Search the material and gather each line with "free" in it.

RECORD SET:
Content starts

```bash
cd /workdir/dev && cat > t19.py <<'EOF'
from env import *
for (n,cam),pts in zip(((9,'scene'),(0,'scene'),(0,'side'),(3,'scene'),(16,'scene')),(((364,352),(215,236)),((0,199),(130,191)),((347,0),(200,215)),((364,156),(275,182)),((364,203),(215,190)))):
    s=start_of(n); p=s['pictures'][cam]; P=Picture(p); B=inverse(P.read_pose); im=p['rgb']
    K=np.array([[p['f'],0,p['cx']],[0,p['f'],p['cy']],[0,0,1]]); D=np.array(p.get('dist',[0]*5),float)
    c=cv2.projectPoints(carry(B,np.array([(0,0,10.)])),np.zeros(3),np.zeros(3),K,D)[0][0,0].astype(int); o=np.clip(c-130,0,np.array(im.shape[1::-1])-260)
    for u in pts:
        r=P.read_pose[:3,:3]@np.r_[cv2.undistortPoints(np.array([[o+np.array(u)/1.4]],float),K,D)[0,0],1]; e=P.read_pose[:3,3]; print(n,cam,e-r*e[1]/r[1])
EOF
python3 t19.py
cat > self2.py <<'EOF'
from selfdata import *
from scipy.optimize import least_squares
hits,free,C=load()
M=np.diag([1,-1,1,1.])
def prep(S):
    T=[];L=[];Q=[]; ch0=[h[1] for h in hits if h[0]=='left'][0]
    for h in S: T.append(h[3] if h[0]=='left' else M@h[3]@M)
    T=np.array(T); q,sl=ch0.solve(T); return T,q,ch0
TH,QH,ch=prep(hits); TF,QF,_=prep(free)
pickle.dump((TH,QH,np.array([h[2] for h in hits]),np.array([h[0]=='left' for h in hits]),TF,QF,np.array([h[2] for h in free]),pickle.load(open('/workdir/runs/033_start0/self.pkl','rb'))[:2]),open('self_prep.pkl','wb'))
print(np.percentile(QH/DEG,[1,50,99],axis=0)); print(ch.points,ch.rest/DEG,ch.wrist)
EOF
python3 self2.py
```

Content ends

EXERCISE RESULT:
hits,free,C=load()
TH,QH,ch=prep(hits); TF,QF,_=prep(free)
pickle.dump((TH,QH,np.array([h[2] for h in hits]),np.array([h[0]=='left' for h in hits]),TF,QF,np.array([h[2] for h in free]),pickle.load(open('/workdir/runs/033_start0/self.pkl','rb'))[:2]),open('self_prep.pkl','wb'))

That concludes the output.